Arguably, the Canadian prairie has produced more writers per capita than any region of similar girth on the planet. Various theories, none credible, have proposed why this is so. The wondrous sky, the restless horizon, a mythic and mystical landscape, winter's forced confinement, the dearth of other things to do. Whatever the cause, prairie people write. There's at least one blessing to this, the creation of a supportive literary arts community, and also one serious drawback: it's a hard slog when the book gets done. Pity the writer who presents yet another story collection about growing up in a small prairie town, and while we're at it, make that a northern prairie town, a northern Ukrainian prairie town, a northern Ukrainian prairie town in the fifties. In the fifties. Publishers can be forgiven for offering a slim smile and dashing off to cadge a drink.
What is required, and what the Ottawa writer Mary Borsky, a native of Alberta, provides in the first lines of her debut book, Influence of the Moon, is a counterweight to what we expect: "When the Russians shot a dog up into space, my father celebrated for three days. Later, when he got sober, he took us fishing, me and my brother Amel." The disposition of small-town life on the prairies yields to that other fertile field, the family. "The Russians ... they're scared of nobody," shooting that dog into space; inspired by them, Dad isn't scared to fish illegally with nets, as long as he can do so secretly. A loose-tongued daughter, however, puts him on the run from law-abiding, Communist-hating fishermen, and the daughter gets a glimpse of her father's inner fright.

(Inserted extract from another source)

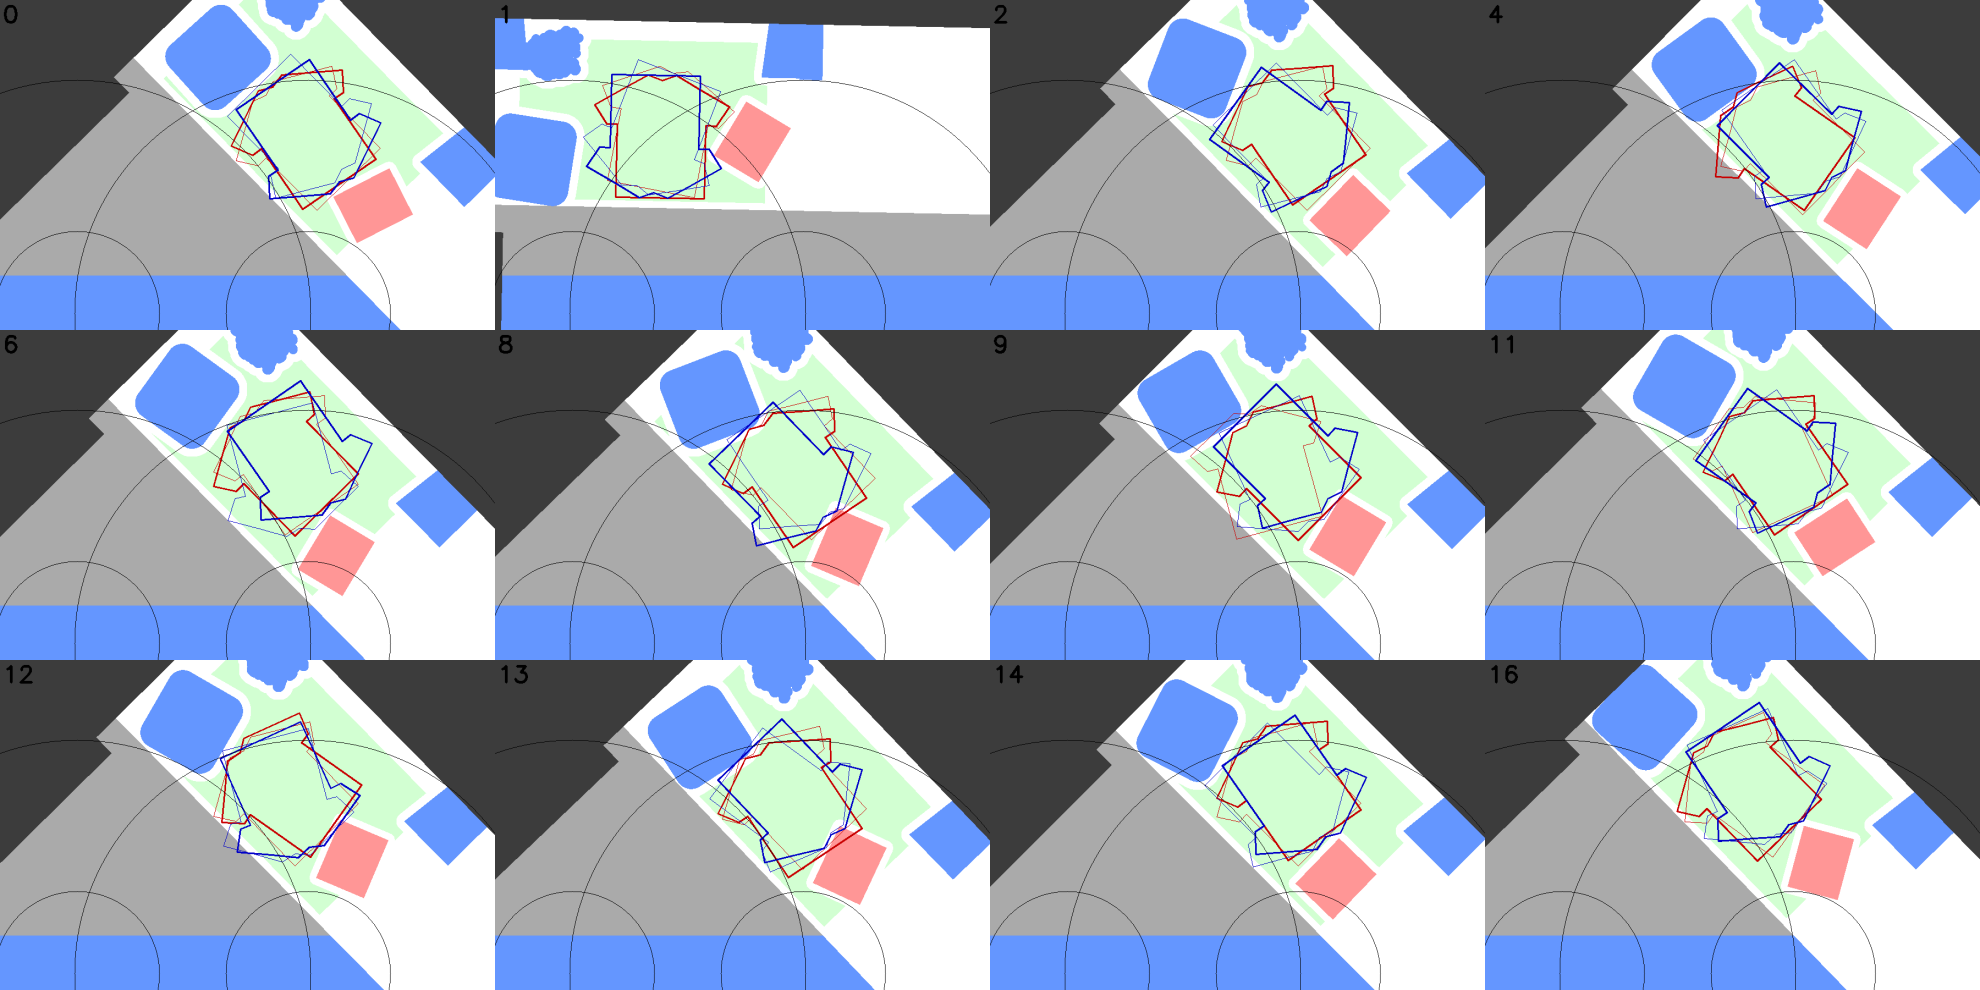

So begins this collection of interconnected stories.
The stories follow a chronological order, providing wry, evocative scenes from the life of Irene Lychenko, from early childhood through to early womanhood. The prairie and the town may ration the terms of existence, but this is a book with a scope more compact even than that. The Lychenko family compose almost the entire cosmos of these narratives. Visitors such as the Bible seller, or the suitor (ten years her senior, chosen by her dad when Irene is sixteen), or The-Important-B. B. Hunt, who chased after the rules-busting fisherman, slip into the tales never to do much and never to return. By design, this is a book determined to work through its inherent claustrophobia.
The form bears some consideration. Why stories? Since the arrangement is chronological and the characters are set, why not use the material for a novel? Some stories read as though they were chapters. All the stories gain as a collection, accumulating wisdom and power as they connect the various stations of these lives. The author is frequently in pursuit of the epiphanic moment, which makes sense in a story collection that traces different lives, but in going from one such moment to the next Irene begins to be shaped as much by the demands of the literary form as by the incidents of her existence. So why stories?
In a novel, what is put down is usually best picked up again. Little resurrects itself in these stories. I would have welcomed a return visit from The-Important-B. B. Hunt's Volunteer Fire Brigade. I would have expected Irene's mother's mental illness to have had a flare-up or at least a measure of definition. I expected Dad to revive his Commie leanings, but after the first story he is mute on the subject. Are we to believe, then, that that early speech was not integral to him, merely an utterance of the moment to suit a particular story? And after Irene leaps off a roof to elude the man her dad wants her to marry, I hoped to be a witness to their next exchange. Nada. A difficulty with the form, then, is that each story takes its own measure as a story, and whatever is put down, stays down.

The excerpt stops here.